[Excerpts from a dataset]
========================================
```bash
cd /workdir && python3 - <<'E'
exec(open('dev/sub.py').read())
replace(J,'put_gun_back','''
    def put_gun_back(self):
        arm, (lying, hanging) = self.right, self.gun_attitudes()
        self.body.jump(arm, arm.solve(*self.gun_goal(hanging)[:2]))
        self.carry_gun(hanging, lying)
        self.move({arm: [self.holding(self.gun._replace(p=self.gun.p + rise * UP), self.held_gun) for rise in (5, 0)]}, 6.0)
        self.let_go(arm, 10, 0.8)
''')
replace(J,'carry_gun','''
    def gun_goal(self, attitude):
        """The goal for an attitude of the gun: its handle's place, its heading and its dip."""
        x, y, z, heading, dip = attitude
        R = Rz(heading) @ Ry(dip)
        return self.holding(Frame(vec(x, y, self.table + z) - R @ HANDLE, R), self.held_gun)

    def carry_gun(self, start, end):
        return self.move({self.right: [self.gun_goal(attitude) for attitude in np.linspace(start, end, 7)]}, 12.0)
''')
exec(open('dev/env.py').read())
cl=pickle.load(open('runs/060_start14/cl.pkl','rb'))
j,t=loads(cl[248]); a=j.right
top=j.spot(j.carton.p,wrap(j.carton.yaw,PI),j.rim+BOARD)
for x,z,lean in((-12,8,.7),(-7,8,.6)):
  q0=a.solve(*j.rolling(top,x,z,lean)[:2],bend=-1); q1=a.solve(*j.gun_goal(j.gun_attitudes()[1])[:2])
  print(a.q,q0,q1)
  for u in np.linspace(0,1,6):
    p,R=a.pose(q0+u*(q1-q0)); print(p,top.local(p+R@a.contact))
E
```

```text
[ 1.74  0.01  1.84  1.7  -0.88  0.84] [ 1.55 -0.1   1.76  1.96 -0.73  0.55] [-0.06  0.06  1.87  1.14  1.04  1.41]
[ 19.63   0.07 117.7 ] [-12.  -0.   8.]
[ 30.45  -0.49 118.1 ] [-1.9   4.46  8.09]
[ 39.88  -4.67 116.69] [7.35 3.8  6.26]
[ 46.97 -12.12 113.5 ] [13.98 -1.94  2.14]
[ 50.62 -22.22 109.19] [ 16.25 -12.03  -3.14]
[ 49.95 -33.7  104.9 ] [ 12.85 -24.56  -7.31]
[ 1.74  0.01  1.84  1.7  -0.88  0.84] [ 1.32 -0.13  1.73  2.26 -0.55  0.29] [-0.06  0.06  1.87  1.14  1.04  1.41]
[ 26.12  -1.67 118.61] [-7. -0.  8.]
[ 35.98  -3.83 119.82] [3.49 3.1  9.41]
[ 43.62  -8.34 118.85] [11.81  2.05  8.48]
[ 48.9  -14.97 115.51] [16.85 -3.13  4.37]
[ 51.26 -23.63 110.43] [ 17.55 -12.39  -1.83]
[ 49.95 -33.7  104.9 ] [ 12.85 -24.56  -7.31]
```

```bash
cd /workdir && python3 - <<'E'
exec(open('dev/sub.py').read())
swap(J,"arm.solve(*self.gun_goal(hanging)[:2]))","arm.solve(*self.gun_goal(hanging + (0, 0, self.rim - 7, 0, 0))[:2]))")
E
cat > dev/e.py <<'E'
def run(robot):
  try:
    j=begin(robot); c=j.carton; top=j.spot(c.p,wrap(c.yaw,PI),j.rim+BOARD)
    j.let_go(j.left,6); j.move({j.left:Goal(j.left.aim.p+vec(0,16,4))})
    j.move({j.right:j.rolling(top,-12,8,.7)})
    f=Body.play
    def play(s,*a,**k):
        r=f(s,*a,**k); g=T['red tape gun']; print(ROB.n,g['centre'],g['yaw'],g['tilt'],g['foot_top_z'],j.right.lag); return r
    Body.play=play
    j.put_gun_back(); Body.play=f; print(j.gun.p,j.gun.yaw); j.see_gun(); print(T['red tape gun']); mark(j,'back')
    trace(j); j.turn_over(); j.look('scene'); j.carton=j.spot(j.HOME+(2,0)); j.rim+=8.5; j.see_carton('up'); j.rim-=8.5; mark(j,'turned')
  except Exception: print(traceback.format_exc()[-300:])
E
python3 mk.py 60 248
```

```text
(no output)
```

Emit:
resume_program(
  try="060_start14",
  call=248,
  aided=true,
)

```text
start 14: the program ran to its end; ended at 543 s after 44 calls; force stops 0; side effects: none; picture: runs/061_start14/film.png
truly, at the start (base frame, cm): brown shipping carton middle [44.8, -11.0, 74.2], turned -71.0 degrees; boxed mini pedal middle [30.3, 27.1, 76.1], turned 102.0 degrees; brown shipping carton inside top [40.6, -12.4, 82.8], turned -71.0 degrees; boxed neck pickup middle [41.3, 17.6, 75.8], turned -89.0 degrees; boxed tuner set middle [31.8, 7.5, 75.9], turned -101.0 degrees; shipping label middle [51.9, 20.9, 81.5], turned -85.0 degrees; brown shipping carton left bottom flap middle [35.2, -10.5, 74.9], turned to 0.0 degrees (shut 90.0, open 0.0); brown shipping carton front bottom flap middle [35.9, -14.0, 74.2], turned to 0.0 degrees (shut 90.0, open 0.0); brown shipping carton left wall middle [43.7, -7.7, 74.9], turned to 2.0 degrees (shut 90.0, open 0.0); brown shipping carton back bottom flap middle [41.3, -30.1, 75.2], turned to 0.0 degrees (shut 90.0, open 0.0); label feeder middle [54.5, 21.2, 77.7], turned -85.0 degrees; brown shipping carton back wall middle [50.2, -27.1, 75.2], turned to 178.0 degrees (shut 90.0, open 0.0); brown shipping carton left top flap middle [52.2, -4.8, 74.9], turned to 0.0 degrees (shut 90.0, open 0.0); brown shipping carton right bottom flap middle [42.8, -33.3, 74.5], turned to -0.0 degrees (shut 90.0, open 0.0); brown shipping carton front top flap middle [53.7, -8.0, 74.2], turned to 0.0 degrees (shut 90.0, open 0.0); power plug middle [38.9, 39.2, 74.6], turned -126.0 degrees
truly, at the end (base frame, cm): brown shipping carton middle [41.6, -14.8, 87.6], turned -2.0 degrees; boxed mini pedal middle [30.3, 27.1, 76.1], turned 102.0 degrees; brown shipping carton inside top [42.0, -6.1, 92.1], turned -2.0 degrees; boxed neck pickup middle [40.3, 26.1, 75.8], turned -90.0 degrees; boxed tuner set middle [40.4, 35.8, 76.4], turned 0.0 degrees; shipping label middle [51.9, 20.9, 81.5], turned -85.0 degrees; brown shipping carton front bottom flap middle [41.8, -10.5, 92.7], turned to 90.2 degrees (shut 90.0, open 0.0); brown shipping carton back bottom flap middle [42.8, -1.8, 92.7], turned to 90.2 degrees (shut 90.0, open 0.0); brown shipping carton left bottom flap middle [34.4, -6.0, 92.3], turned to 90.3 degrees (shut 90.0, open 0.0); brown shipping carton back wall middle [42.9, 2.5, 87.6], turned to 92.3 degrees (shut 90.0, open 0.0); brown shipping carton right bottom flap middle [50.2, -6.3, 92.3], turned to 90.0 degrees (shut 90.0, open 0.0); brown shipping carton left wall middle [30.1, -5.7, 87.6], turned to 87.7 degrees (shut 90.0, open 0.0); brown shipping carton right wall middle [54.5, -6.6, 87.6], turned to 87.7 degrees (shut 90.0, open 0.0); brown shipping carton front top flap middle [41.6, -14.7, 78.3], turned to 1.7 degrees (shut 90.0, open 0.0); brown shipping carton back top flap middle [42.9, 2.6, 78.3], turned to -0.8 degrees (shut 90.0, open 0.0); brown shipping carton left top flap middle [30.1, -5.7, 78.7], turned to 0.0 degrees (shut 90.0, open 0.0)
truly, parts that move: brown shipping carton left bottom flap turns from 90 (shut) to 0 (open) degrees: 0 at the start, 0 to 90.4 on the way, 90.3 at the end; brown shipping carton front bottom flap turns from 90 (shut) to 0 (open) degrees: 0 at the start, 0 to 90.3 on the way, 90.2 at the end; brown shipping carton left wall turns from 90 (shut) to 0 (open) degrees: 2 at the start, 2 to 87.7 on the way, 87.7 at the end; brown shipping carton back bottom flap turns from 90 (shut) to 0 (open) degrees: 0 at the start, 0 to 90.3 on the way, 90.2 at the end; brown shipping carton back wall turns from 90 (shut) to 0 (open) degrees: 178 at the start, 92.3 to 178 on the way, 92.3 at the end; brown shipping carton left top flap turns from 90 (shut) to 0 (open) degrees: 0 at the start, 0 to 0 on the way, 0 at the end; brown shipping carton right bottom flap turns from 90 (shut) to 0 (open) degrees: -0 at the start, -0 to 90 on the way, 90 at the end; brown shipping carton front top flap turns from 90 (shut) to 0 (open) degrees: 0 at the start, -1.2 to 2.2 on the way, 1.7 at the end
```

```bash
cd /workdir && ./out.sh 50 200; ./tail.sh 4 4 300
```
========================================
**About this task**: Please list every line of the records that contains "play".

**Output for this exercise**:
    f=Body.play
    def play(s,*a,**k):
    Body.play=play
    j.put_gun_back(); Body.play=f; print(j.gun.p,j.gun.yaw); j.see_gun(); print(T['red tape gun']); mark(j,'back')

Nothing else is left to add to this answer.